Так же разгульно отчаливают бубенцы и колокольчики: уехал. Старательно жует Лев Николаевич, но уже видно, что он в раздумье — подводит итог посетителю-неудачнику. Останавливается и говорит как бы для себя:

— Люблю пьяниц.

{507} Прозвучало это так хорошо, что здесь трудно передать.

Вот сумерки. Открыто окно в парк, и там еще светлеет, а в большой комнате неясный и тихий сумрак, и люди темнеют живыми, малоподвижными, задумчивыми пятнами. У окна — Лев Николаевич: темный силуэт головы с светлыми бликами на выпуклостях лица, светлая блуза; и чувствуется, как весь он охвачен свежим и душистым воздухом вечера, дышит им глубоко и приятно. И, глядя на него, говорит Софья Андреевна с простотою долгой жизни:

— Левушка намного старше меня. Умрет он — что я тогда буду делать?

Не знаю, слыхал ли он эти слова.

Вот вечерний чай. Лев Николаевич читает вслух, волнуясь, статью Жбанкова о самоубийствах[cxx]. Кажется, так — я, каюсь, плохо слушал, был занят тем, что врубал в свою память его лицо. И многое заметил, чего не знал раньше по портретам, и особенно удивлялся его чудесному лбу: под светом лампы он выделялся с скульптурной четкостью.

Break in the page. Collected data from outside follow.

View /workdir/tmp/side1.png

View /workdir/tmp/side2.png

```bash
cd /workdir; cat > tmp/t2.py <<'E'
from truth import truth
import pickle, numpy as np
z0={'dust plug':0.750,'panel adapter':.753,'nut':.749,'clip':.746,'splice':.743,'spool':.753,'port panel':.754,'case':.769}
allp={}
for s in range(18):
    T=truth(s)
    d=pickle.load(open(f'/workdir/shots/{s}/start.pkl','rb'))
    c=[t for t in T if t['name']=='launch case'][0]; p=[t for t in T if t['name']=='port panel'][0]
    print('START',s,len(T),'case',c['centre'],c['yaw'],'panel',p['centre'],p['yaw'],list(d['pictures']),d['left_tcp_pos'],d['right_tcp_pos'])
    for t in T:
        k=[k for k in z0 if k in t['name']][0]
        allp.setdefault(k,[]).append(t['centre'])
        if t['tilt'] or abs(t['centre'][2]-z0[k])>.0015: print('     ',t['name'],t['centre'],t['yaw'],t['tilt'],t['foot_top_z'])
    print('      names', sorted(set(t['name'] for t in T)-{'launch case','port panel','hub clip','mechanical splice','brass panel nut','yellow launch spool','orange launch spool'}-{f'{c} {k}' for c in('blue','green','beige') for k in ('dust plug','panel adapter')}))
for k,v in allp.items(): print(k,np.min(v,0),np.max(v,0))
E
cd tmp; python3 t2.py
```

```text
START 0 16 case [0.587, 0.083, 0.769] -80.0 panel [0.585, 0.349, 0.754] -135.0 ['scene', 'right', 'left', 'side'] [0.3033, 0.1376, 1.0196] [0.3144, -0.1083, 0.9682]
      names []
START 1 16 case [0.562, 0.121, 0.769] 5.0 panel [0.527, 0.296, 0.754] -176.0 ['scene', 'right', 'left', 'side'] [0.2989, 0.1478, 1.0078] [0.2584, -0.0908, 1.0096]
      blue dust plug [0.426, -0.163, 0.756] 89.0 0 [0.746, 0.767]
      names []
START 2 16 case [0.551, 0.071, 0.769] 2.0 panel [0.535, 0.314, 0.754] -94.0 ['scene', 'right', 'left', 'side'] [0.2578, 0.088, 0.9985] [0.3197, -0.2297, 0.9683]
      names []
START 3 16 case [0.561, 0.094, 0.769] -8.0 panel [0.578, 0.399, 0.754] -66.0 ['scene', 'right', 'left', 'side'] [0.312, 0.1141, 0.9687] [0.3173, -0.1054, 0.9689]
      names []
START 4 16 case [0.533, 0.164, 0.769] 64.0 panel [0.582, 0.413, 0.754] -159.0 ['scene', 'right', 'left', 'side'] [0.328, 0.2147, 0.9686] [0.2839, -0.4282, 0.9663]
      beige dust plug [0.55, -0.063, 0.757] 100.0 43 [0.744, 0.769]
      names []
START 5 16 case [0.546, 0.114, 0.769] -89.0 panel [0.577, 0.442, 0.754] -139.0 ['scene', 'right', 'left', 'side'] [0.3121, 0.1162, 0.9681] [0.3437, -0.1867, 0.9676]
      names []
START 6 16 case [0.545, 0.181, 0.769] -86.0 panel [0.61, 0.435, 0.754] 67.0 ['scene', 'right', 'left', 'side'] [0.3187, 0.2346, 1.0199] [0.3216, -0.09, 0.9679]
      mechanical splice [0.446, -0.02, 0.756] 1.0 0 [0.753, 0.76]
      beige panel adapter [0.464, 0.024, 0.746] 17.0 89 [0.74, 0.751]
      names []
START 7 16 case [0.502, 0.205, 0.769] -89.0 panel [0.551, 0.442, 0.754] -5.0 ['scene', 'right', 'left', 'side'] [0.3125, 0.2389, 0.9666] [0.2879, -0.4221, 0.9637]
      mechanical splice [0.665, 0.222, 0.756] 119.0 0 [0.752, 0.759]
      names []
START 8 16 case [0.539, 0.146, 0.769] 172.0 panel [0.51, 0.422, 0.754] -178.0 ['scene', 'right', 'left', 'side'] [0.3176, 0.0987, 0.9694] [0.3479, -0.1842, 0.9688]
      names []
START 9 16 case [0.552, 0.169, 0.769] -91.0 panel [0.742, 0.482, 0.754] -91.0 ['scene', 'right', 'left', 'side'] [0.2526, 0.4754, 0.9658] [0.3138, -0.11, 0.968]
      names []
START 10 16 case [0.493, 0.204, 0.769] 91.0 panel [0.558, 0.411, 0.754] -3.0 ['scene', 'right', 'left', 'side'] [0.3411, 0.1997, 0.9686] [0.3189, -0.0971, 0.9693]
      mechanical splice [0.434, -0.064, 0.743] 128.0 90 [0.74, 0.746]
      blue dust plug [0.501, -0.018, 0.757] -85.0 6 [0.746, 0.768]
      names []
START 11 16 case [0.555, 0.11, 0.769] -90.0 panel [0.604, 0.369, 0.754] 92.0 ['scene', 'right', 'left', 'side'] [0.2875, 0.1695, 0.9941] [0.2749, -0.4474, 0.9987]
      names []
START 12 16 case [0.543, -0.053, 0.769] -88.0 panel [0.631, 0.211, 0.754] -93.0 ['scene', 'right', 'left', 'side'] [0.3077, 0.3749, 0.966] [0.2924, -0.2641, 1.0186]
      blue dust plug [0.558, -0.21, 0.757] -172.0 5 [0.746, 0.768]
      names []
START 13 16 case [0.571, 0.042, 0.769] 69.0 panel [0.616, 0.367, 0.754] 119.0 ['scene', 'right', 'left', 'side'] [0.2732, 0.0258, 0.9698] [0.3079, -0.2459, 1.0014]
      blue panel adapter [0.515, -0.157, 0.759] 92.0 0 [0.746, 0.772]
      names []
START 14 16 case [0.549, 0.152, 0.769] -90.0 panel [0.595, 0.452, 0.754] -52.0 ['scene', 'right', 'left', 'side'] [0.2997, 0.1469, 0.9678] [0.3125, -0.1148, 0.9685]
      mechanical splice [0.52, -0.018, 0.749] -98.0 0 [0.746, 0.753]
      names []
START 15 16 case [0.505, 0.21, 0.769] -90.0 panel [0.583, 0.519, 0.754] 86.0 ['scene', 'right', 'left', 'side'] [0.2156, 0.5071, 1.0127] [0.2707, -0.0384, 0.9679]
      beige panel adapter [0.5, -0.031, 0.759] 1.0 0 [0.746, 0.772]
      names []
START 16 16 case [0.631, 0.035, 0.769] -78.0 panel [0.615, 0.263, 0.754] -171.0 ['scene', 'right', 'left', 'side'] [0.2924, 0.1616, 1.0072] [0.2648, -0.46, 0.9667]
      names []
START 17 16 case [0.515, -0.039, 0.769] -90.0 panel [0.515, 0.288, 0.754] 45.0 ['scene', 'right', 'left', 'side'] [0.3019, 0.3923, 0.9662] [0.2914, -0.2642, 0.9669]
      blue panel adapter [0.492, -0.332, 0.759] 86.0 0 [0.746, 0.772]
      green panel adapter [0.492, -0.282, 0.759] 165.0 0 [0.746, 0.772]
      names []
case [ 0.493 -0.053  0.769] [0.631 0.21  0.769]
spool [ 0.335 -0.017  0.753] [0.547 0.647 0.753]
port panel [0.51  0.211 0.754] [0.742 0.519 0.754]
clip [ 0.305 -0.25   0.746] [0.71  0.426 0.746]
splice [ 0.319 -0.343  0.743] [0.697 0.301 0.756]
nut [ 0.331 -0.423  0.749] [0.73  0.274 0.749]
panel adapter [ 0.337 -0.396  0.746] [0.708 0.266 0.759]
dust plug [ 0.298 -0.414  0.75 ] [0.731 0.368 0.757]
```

И наиболее поразило меня то, что брови были как бы во впадине, а над бровями начиналась мощная выпуклость лба, его светлый и просторный купол. И ничего другого в этот час я не видел, а пожалуй, и не слыхал, кроме этой огромной и загадочной, великой человеческой головы.

… А вот и прощанье[cxxi] — тогда я не думал, что последнее, рассчитывал вскорости опять приехать. Но — вышло последнее. На мгновение, которого нельзя ни сознать, ни запомнить в его глубине, приблизилось ко мне и дали поцелуй его уста… и все ушло.

Возвращаясь в Тулу все под тем же весенним солнцем, я думал, что жизнь есть счастье.

27. X — 1911

О Джеке Лондоне [cxxii]

… В Джеке Лондоне я люблю его спокойную силу, твердый и ясный ум, гордую мужественность. Джек Лондон — удивительный писатель, прекрасный образец таланта и воли, направленной к утверждению жизни.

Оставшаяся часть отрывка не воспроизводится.